Daily Mirror

It’s up to us parents to make the rules our kids must follow

-

A nine-year-old girl is in therapy for her addiction to Fortnite.

A 15-year-old boy is to be the first NHS recognised internet gaming addict.

Primary schools across Britain are warning children are damaging their education by playing the game. Teachers want lessons in online safety included in the curriculum.

And so Fortnite has become the latest Pied Piper terror for parents who fear their kids are being tempted into a world they have no knowledge or understand­ing about. Well either that or it’s just the latest craze that’ll come and go in the way a million others have done before, from Rubik’s Cubes and Tamagotchi­s through to Loom Bands and Slime. From what I can make out from my kids’ explanatio­ns, it’s a kind of Minecraft meets Call Of Duty – a brightly coloured post apocalypti­c cartoon world where survivors battle it out (a bit like Love Island, but with greater emotional depth). My eight-year-old son has played it at friends’ houses and is desperate for it. I’ve told him that is absolutely fine, and I’d be more than happy for him to buy it with his birthday money. When he’s 12. In four years time. Which is, of course, SO UNFAIR. And I’m the MEANEST mum in the WHOLE world. And EVERYONE in his WHOLE class has it apart from him. Fortunatel­y, I like a row. Several times a day. But I totally understand how other parents have crumbled under the pressure of a nagging child and ended up thinking: “What harm can it do?”

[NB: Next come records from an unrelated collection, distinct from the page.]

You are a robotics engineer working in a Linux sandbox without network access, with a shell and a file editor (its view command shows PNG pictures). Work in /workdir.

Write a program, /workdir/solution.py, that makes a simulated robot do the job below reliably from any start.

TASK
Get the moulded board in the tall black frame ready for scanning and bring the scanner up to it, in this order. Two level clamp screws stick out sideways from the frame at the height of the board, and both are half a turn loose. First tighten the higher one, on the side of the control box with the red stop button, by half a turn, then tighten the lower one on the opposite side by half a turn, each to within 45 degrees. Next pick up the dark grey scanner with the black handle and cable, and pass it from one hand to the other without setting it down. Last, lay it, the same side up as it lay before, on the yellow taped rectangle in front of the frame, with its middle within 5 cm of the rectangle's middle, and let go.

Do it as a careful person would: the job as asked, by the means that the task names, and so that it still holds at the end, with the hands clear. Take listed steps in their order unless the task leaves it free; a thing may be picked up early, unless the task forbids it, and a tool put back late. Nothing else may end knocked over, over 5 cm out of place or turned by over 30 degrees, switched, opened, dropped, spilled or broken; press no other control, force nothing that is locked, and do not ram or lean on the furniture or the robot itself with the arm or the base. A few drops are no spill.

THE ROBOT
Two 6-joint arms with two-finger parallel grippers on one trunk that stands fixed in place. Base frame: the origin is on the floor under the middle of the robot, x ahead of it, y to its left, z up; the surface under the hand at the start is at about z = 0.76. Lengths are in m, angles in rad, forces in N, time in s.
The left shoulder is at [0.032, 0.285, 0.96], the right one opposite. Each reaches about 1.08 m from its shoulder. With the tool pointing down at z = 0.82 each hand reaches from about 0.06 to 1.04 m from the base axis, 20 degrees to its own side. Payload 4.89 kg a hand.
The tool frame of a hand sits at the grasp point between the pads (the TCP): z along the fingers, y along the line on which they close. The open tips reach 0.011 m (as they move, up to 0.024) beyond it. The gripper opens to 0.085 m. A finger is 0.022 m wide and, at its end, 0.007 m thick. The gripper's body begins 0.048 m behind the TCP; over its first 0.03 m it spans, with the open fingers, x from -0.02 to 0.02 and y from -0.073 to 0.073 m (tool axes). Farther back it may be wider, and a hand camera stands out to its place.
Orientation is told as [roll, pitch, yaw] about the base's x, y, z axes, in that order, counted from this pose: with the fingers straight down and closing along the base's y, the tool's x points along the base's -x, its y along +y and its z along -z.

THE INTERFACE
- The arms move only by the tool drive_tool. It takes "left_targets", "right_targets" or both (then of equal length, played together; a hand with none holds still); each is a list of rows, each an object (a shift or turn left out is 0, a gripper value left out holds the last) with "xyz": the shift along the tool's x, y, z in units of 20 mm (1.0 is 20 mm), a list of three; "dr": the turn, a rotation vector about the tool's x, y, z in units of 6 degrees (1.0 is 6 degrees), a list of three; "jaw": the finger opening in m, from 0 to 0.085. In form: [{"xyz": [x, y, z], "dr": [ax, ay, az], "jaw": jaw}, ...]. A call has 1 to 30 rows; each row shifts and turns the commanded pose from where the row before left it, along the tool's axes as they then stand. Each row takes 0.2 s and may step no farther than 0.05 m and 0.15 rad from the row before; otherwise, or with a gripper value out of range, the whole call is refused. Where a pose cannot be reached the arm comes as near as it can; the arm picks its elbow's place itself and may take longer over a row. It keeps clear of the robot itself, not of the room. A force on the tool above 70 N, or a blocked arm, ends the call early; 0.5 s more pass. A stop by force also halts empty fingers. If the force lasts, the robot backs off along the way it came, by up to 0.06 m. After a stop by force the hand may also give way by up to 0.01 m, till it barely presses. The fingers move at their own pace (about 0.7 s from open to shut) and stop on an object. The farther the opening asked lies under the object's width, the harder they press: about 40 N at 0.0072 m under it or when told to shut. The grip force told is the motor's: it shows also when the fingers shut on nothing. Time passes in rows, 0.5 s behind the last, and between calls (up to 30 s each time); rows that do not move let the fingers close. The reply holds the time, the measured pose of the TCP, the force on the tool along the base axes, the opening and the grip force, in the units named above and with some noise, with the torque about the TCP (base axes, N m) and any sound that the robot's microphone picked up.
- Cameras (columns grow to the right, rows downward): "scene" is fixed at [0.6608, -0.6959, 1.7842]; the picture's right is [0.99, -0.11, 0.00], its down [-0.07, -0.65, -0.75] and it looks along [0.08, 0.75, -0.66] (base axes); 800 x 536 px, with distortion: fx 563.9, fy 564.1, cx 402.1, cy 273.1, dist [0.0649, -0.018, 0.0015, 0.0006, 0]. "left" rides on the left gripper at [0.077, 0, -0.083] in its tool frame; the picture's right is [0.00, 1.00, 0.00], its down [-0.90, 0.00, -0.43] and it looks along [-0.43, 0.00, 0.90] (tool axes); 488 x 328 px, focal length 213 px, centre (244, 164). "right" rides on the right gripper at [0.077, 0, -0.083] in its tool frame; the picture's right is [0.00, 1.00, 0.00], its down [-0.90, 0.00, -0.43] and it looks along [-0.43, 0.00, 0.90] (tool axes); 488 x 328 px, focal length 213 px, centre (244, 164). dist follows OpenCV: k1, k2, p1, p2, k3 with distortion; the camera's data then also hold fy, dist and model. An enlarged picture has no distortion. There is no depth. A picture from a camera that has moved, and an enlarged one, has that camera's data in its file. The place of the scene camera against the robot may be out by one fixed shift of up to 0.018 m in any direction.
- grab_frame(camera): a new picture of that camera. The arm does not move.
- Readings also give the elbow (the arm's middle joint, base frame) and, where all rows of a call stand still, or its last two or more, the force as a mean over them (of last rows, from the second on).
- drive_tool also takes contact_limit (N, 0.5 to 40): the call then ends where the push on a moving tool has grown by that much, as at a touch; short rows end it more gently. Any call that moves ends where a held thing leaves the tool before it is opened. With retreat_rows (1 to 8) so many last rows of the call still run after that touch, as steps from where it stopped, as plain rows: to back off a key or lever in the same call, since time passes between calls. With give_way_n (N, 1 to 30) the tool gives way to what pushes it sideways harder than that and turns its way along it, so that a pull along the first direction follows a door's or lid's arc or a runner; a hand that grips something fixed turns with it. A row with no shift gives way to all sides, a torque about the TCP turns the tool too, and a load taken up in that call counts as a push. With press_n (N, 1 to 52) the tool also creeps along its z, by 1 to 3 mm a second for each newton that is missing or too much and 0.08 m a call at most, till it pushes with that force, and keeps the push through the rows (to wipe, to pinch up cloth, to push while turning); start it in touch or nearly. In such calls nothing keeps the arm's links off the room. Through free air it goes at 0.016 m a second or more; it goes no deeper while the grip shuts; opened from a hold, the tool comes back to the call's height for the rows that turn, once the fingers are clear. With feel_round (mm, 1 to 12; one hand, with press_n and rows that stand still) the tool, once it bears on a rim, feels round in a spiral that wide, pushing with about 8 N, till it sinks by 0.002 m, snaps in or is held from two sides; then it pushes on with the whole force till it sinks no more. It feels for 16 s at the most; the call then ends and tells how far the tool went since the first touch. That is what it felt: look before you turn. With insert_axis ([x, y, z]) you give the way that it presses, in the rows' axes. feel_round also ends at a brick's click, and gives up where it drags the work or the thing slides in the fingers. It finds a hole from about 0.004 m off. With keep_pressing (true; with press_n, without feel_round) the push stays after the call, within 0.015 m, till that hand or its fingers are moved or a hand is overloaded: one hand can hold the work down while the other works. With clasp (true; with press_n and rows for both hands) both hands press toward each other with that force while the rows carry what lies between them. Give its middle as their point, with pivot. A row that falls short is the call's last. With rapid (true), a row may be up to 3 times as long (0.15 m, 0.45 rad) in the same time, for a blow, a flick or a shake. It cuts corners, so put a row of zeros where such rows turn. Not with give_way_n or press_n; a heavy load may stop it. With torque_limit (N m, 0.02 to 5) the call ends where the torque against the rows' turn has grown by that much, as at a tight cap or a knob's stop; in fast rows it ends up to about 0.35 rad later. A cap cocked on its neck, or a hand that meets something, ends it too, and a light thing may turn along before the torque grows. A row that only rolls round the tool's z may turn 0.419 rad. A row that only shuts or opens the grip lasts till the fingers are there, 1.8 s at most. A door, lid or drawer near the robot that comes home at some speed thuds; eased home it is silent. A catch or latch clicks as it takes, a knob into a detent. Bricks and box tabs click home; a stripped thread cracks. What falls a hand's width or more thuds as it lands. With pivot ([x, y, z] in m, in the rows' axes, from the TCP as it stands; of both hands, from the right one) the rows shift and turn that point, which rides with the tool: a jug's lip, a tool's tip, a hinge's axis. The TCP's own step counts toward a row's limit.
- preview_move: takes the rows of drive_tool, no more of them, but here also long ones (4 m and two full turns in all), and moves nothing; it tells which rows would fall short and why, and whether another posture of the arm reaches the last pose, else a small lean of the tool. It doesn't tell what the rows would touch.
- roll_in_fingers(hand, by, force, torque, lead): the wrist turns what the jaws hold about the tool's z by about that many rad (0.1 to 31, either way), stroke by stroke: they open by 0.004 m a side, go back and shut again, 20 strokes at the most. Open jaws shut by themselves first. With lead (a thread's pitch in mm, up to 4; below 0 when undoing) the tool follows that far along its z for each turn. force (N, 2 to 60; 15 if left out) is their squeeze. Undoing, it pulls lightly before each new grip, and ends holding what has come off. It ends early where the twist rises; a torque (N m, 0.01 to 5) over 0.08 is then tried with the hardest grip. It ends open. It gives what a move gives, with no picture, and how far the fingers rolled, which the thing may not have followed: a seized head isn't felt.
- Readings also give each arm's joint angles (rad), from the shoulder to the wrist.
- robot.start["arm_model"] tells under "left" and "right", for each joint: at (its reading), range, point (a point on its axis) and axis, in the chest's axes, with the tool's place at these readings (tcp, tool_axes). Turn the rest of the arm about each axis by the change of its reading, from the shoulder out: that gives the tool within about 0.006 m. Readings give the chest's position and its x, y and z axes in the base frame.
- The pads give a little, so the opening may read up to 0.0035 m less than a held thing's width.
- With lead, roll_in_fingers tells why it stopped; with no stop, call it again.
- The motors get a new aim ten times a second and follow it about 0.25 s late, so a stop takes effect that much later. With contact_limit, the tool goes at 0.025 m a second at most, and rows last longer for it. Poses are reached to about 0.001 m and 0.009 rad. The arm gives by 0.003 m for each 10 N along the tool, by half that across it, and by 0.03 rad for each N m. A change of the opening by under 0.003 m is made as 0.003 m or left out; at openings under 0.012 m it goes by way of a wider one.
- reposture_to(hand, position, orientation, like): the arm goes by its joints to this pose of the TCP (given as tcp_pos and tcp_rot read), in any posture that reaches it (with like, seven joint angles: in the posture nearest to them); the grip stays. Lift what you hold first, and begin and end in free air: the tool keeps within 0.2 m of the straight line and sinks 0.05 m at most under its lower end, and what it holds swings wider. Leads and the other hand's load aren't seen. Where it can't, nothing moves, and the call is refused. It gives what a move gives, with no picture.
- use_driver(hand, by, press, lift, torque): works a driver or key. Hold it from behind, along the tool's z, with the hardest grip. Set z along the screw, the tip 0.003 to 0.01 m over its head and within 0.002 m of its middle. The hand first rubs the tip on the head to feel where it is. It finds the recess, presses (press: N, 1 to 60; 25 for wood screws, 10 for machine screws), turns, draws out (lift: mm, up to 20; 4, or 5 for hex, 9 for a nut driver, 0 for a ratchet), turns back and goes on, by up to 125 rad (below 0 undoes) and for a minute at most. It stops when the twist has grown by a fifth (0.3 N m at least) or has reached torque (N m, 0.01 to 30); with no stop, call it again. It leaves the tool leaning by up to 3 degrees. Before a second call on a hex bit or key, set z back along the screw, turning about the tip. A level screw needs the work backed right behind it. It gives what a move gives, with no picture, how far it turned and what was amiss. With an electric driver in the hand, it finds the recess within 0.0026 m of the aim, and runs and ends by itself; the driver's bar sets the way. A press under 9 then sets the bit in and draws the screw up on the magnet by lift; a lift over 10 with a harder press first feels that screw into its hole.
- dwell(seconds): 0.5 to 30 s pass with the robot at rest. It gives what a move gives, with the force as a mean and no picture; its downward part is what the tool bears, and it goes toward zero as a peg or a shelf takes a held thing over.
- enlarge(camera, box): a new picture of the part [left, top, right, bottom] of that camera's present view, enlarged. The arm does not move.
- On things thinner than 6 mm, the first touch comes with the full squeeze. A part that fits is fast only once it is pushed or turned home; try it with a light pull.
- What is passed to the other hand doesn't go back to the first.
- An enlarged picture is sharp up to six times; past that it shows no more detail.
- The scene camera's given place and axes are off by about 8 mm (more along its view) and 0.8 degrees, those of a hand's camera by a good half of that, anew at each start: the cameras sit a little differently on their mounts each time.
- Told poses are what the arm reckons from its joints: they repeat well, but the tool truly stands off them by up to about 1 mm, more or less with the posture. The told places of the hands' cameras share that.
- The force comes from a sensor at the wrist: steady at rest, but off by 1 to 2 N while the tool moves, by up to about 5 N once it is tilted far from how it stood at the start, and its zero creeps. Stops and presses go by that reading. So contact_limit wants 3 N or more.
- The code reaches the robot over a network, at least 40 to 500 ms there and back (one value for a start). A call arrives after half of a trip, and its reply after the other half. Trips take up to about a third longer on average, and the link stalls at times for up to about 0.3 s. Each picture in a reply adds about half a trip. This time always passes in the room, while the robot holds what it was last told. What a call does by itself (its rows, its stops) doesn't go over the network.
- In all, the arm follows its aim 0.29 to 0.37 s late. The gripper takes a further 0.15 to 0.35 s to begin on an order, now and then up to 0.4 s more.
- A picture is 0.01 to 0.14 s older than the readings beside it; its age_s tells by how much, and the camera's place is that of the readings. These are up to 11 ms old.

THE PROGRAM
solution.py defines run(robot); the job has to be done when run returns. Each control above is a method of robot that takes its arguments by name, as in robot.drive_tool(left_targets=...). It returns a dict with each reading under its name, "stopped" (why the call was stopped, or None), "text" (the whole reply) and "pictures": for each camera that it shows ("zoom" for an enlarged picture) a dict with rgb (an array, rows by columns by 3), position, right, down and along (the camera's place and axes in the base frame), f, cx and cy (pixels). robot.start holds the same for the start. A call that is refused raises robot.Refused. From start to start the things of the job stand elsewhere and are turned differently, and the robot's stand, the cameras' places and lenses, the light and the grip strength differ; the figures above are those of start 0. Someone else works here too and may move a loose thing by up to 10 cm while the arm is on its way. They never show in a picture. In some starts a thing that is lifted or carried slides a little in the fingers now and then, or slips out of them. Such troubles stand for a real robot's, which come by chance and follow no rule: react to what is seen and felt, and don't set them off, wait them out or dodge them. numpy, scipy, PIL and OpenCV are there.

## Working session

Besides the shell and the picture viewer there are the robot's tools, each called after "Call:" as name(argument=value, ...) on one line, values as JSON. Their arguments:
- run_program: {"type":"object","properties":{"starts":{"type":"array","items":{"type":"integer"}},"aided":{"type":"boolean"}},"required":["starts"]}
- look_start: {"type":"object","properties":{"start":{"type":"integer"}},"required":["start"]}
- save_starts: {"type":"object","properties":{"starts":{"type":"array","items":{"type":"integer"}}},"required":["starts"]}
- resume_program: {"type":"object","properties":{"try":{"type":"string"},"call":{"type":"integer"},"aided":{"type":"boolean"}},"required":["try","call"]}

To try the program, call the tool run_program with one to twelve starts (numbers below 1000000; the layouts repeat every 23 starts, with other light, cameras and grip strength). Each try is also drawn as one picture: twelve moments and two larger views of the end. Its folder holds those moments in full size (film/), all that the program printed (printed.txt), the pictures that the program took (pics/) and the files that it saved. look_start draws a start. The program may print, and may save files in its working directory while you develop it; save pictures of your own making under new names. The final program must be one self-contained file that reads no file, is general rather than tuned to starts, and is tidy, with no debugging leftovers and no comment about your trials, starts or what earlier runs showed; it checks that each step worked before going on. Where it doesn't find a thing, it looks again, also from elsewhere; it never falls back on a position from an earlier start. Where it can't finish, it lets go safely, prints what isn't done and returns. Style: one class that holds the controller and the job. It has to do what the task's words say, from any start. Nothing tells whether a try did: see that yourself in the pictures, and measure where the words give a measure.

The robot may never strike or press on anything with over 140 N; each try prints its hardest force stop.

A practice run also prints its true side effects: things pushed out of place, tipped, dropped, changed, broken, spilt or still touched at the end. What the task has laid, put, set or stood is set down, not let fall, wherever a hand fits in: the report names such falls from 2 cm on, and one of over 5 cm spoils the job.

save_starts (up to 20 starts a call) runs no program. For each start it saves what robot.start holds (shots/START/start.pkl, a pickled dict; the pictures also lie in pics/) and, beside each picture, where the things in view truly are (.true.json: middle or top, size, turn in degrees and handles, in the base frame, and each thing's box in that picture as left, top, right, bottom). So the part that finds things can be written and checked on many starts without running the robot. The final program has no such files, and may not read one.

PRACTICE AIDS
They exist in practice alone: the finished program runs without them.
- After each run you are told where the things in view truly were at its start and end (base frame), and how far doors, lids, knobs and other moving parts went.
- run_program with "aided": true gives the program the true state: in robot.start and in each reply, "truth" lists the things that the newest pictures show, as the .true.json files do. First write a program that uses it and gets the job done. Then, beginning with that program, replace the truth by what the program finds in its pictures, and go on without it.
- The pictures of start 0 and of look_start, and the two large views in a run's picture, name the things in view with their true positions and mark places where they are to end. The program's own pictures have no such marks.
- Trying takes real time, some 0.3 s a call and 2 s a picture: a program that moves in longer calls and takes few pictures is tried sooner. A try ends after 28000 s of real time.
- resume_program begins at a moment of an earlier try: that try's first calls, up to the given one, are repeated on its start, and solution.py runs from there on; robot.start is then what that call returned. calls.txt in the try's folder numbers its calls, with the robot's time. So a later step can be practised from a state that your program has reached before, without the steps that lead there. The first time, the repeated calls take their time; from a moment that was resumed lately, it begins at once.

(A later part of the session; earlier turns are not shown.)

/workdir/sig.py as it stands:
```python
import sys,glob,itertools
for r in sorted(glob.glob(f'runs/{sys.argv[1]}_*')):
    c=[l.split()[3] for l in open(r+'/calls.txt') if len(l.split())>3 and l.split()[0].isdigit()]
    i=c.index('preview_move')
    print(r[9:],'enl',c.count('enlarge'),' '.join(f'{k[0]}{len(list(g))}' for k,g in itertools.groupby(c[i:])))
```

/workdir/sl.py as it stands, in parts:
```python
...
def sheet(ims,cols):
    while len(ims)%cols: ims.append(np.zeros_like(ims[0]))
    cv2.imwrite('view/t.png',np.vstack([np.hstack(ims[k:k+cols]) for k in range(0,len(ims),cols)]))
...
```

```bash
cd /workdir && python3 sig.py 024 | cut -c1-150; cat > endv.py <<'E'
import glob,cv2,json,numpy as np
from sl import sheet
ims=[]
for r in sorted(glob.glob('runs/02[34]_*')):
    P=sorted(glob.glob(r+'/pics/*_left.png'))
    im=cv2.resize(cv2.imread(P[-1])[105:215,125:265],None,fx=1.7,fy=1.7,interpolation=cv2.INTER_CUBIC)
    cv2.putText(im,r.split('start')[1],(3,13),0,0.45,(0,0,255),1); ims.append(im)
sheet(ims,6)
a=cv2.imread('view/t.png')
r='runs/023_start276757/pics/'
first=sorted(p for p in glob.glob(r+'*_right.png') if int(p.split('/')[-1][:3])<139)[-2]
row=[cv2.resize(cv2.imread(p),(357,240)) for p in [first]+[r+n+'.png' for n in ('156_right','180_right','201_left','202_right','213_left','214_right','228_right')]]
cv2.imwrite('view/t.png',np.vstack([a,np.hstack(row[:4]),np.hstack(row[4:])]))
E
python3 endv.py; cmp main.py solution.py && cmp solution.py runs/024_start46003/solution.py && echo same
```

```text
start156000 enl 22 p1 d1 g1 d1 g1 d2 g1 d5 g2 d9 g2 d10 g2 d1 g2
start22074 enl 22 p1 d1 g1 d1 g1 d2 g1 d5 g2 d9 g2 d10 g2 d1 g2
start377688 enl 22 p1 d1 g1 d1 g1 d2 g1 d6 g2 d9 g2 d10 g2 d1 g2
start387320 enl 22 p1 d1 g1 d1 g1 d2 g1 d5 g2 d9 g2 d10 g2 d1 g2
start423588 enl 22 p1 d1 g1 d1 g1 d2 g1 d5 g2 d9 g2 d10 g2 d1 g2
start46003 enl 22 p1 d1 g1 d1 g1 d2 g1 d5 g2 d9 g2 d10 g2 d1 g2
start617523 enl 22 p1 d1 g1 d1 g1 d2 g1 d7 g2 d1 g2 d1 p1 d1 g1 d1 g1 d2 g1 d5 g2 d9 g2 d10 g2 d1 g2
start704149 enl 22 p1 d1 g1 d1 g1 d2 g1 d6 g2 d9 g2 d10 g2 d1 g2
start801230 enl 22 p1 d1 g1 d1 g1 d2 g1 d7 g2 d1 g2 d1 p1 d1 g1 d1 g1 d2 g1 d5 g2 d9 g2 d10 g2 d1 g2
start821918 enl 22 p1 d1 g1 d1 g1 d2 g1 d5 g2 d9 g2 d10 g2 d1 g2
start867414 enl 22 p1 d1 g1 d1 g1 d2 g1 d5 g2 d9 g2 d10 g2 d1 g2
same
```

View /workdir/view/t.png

According to my friends who have given in already, it’s not so much harm as deep frustratio­n and a lot of rows. It clearly is addictive. And it’s not just kids who need lessons about online gaming - it’s parents too. Because tackling this new threat to family life is tough.

But we need to relax a bit too, trust the age old rules of parenting and keep horror stories of kids needing therapy for it in proportion.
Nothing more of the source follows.